Hitch Your Wagon to This Star

Dec 14, 2020


Report for America is becoming a notable force in watering U.S. news deserts. Next year, it will subsidize 300 emerging journalists in 200 local newsrooms that made the best pitches for addressing gaps in their news coverage. And it plans to begin scaling up to help field some 1,000 local reporters in coming years.

RFA added 64 host newsrooms, and it is adding more than 100 reporters to its cohort for 2021.

RFA newsrooms
Report For America is subsidizing 300 journalists in 200 newsrooms across the country.

So where do public broadcasters fit in this program and how could they be more competitive in the selection process? It’s worth considering as many pubcasters have laid off news staff because COVID-19 sapped memberships and underwriting,

Public broadcasters, mostly radio, accounted for 15 of RFA’s  64 new host newsrooms, about 23% of the expansion. They will account for 44 of the 200 participating newsrooms for 2021, about 22%.

To be selected, a newsroom has to pay an increasing portion of an RFA journalist’s salary for two years, and next year they will have the option of re-upping for a third year. RFA will pay up to one-half (or up to $25,000) of a reporter’s salary the first year, one-third of the salary the second year and 20% the third year. Newsrooms and local donors must pick up the rest.

The competition is keen. This year, RFA had 37% more newsroom applicants, some 1,800, and it doubled the number of host newsrooms owned by people of color.  

 “We got so many great applications we could not bring forward,” said Kim Kleman, RFA’s national director. But she also said RFA loves to partner with public broadcasters. Their online and over-the-air megaphones are “such an efficient way” to fill in news deserts.

How could public broadcasters strengthen their applications?

Kleman said RFA is looking for “creative partnerships.” And it is looking for newsrooms to define compelling gaps in coverage, especially for audiences that have few other news resources.

“Those are two big drivers that we look at,” Kleman said.

While RFA will not accept government funding, it seems to me that CPB could be a fulcrum for helping pubcasters stake out a bigger role in RFA. It could incentivize creative partnerships that are the basis of an RFA application, or it could launch an initiative to help successful public media applicants meet their RFA salary obligation. Pubcasters must commit to their RFA salary match far in advance of their annual fundraising drives. In the last cycle, eight public broadcasters dropped out because of concerns about supporting their RFA journalists. That didn’t happen this year, Kleman said.

CPB has provided a grant to Mississippi Public Broadcasting to help them maintain an RFA reporter and has had discussions with RFA leadership about their shared goals of supporting local journalism.

“We appreciate and support the work of RFA,” said Kathy Merritt, CPB senior vice president, Radio, Journalism and CSG Services. “We’re happy to see so many public media newsrooms taking on RFA journalists. We continue to look for opportunities to work with RFA in building local journalism capacity.”
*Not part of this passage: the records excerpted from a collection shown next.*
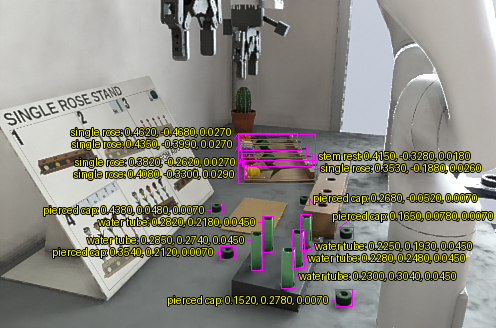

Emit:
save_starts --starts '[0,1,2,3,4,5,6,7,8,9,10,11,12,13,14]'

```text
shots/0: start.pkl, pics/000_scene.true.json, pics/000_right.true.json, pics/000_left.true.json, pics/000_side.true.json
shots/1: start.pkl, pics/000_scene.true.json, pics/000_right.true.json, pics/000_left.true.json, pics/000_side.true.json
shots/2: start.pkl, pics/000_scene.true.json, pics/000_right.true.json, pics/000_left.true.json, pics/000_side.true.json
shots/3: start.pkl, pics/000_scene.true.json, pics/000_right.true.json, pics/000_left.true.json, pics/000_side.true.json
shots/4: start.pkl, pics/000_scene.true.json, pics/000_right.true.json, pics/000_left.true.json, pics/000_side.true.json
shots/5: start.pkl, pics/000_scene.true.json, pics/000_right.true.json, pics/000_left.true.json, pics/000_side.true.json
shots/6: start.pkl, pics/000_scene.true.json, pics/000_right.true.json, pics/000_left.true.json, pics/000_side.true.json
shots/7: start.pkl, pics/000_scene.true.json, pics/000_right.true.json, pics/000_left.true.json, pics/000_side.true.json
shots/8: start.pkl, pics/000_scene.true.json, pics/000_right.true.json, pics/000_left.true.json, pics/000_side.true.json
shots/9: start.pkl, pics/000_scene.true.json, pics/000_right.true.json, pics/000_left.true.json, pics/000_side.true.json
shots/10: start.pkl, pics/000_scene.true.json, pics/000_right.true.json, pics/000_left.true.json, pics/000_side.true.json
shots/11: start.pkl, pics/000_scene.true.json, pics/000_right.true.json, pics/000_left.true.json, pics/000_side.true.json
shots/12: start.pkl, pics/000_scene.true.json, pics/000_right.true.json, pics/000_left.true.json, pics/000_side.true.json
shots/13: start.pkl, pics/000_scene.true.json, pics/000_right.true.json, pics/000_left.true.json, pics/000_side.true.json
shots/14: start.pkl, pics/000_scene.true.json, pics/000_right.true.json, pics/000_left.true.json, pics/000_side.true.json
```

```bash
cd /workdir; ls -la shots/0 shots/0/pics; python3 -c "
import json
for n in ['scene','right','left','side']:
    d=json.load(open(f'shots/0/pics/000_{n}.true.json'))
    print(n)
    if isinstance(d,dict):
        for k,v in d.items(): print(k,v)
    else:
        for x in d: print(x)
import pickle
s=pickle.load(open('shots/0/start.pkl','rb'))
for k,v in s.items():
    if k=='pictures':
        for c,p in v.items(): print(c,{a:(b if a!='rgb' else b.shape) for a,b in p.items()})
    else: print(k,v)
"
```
There is mission fit for public broadcasting in RFA’s track record of expanding local news and service journalism, and of increasing diversity in local newsrooms.

More than one-third of this year’s new beats involve covering communities of color. That “reflects a surge in demand from newsrooms to address previously neglected beats,” RFA said in announcing the new newsrooms. Furthermore, 42% of RFA’s corps members are journalists of color.

Starting next year, RFA is planning to offer a leadership component for its journalists who continue for a third year. The goal is to build skills for those who might like to become entrepreneurs, editors, or move into middle management.

Also next year it will launch a pilot program to test drive onboarding 20 mid-to late-career journalists to help support the younger members of the RFA corps because mentoring is thin in some newsrooms.

RFA says most of its newsrooms want to re-up for a third year, although some have already hired their RFA reporter after the second year. And, Kleman said, local donors are responding with added support for the RFA journalism they see in their communities.

In July, RFA announced that it is one of six finalists in 100&Change to win a single $100 million grant from the John D. and Catherine T. MacArthur Foundation “to fund a bold solution to critical social challenges.”

I hope CPB will be a bigger part of RFA's solution.